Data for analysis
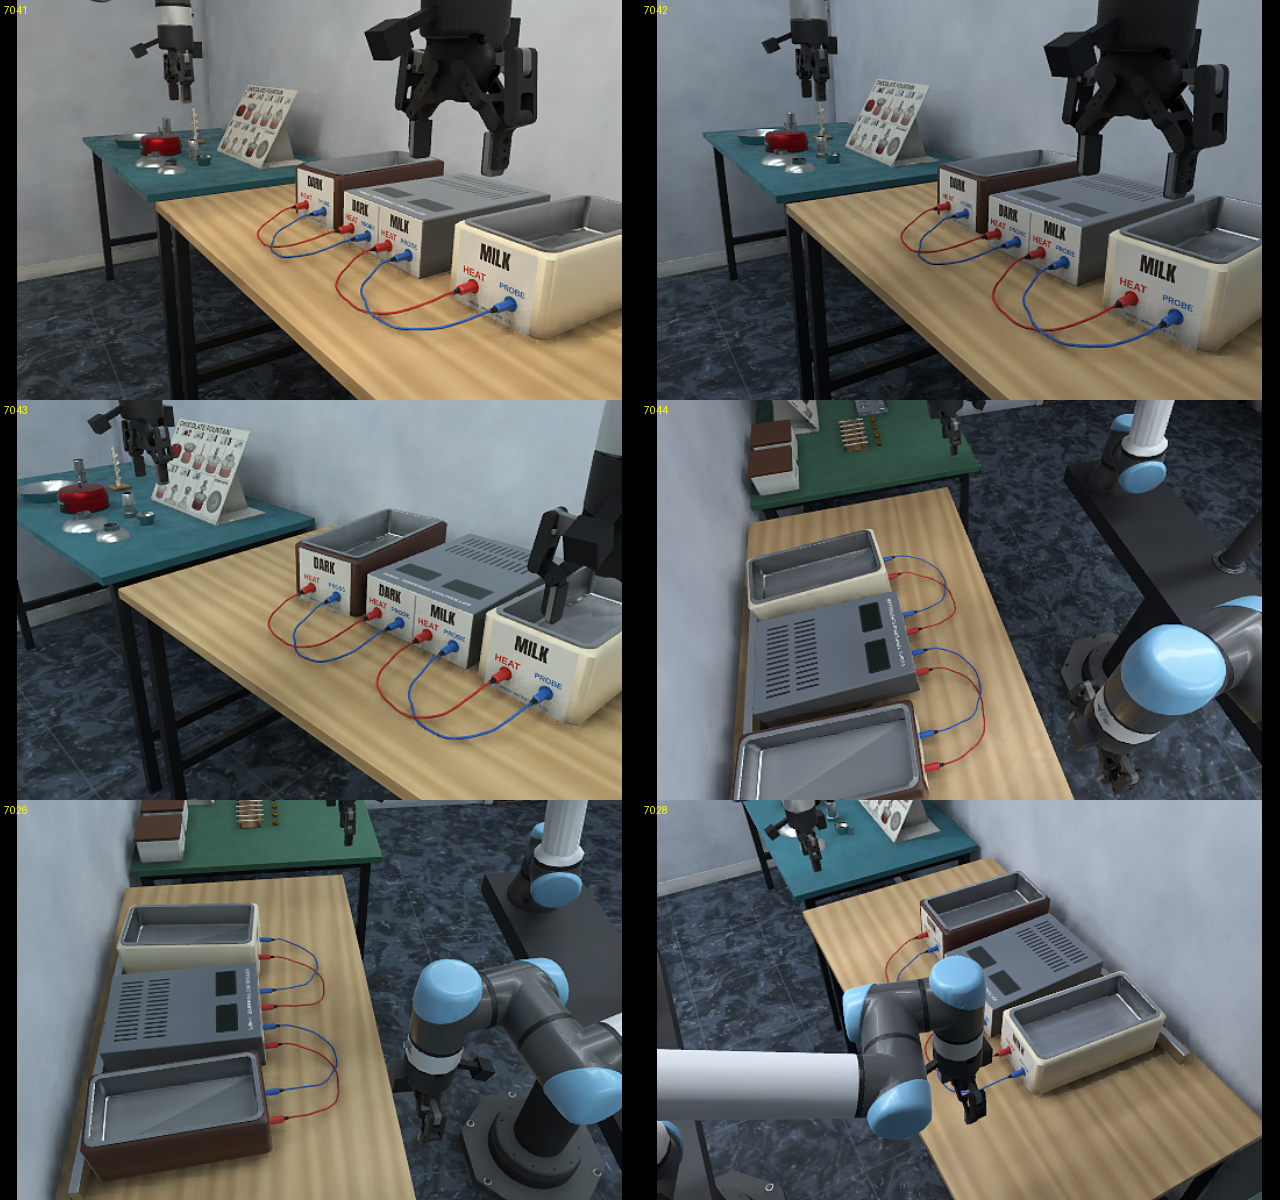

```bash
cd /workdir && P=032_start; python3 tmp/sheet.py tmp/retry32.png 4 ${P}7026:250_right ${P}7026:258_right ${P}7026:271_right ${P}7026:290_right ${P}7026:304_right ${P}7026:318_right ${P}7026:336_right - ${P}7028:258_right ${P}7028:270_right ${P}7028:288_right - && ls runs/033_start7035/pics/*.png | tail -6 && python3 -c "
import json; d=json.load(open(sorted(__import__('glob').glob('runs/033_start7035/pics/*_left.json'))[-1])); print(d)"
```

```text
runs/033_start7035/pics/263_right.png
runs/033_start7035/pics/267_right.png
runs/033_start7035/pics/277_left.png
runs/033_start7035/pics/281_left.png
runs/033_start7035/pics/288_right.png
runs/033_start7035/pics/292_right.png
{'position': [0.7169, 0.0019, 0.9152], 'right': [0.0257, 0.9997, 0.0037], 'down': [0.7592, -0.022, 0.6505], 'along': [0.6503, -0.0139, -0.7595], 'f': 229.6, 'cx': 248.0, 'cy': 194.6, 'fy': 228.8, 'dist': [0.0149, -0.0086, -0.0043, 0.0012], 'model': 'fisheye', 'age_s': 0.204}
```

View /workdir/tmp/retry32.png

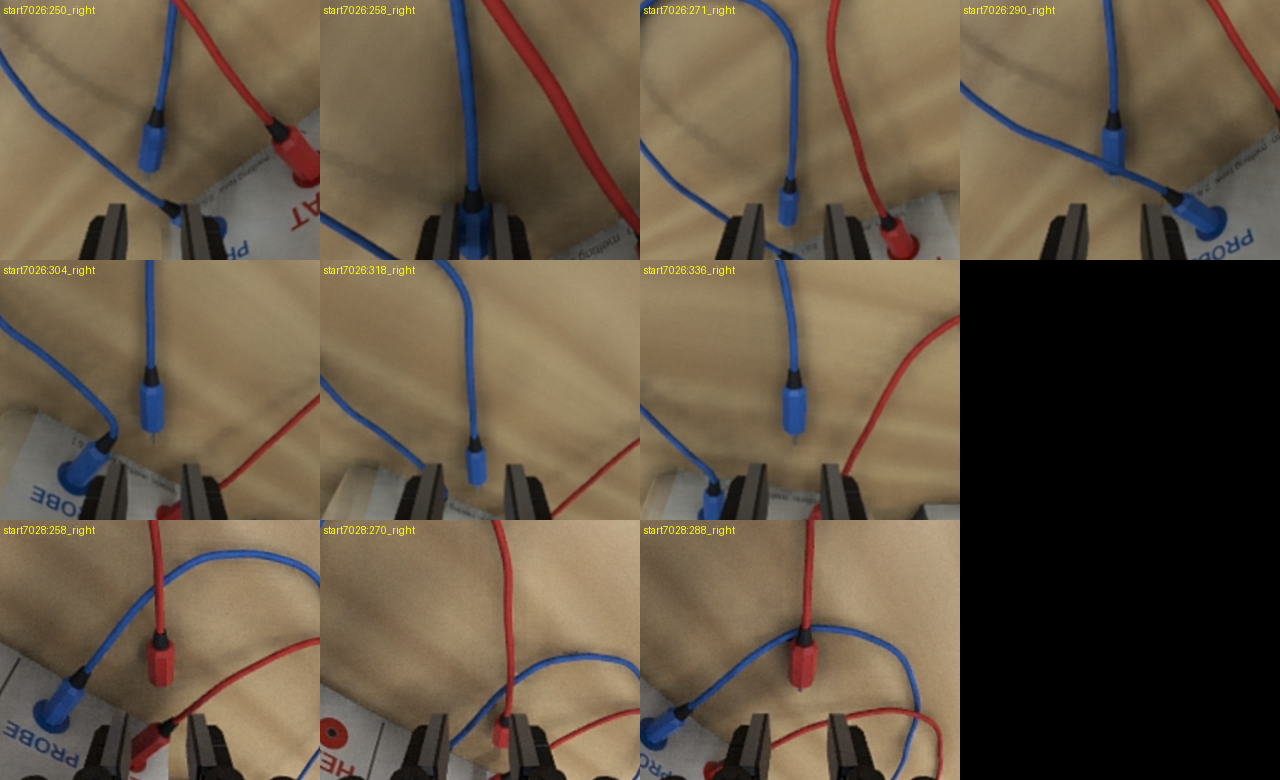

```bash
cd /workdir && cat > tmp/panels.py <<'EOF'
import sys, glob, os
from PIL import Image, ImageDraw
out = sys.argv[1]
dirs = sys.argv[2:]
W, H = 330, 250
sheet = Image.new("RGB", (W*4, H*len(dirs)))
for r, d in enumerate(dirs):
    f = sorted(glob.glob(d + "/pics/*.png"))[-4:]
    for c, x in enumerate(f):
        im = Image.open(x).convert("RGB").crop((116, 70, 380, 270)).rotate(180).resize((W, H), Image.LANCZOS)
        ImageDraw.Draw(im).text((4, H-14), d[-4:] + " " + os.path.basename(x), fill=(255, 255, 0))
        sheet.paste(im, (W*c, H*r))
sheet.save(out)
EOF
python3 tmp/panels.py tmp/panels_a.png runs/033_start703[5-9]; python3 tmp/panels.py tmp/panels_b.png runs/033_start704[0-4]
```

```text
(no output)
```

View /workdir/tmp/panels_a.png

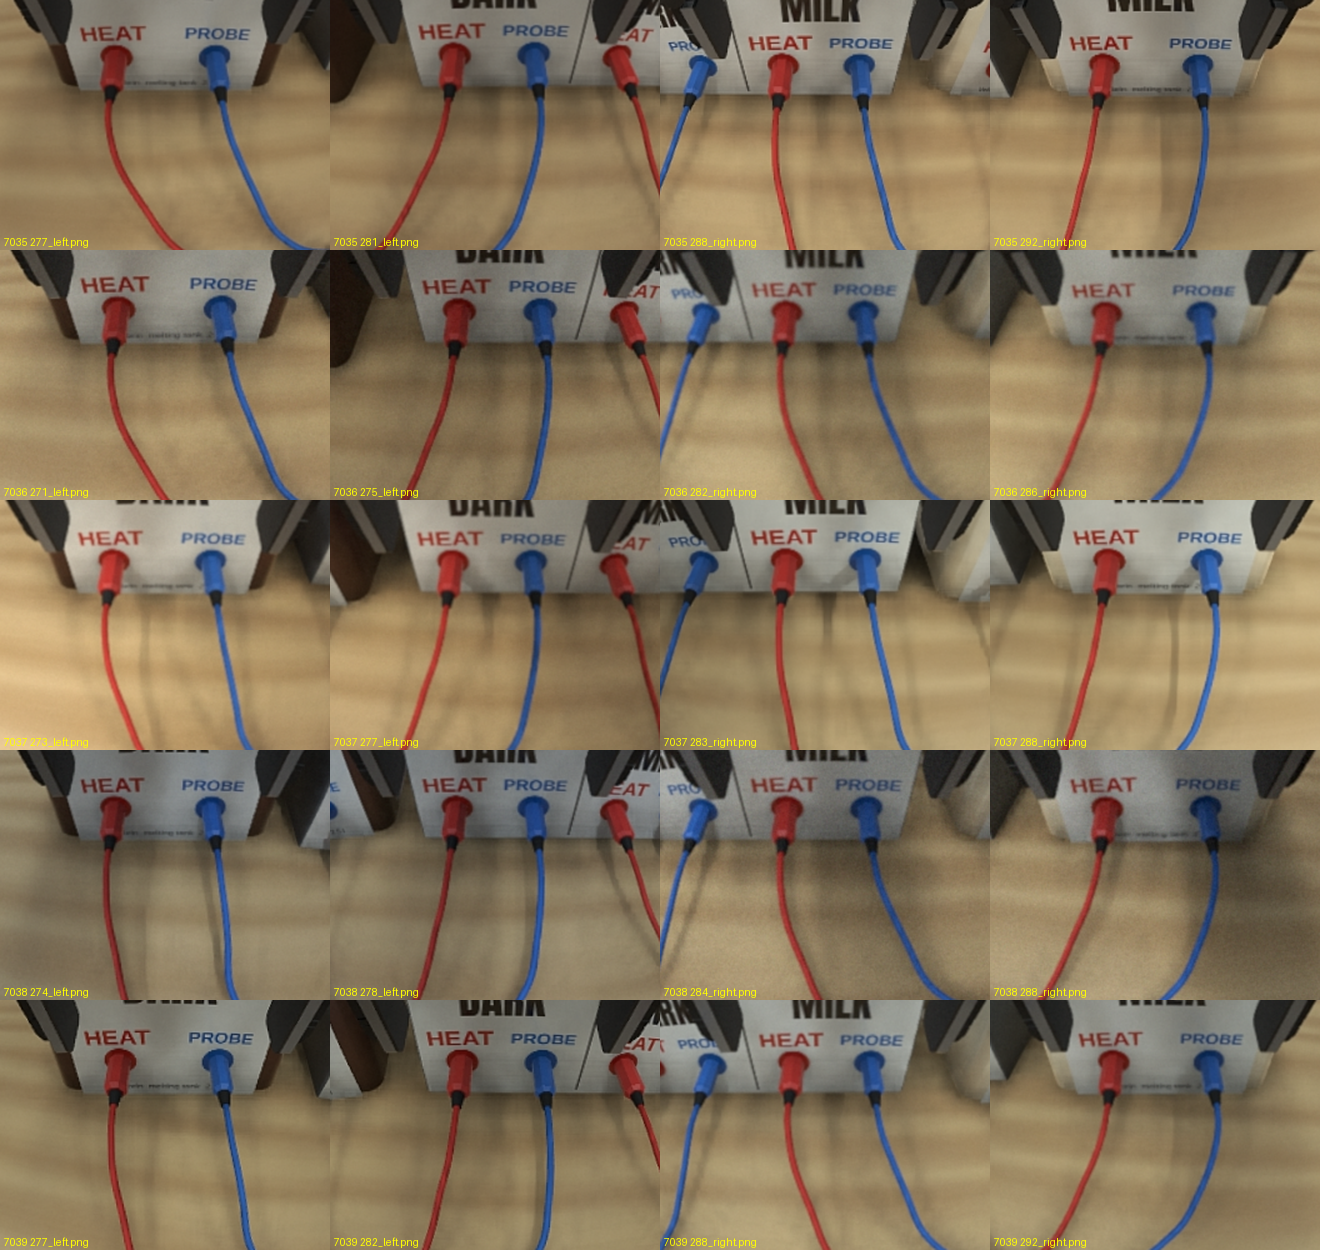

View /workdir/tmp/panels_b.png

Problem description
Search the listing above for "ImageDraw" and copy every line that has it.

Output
from PIL import Image, ImageDraw
        ImageDraw.Draw(im).text((4, H-14), d[-4:] + " " + os.path.basename(x), fill=(255, 255, 0))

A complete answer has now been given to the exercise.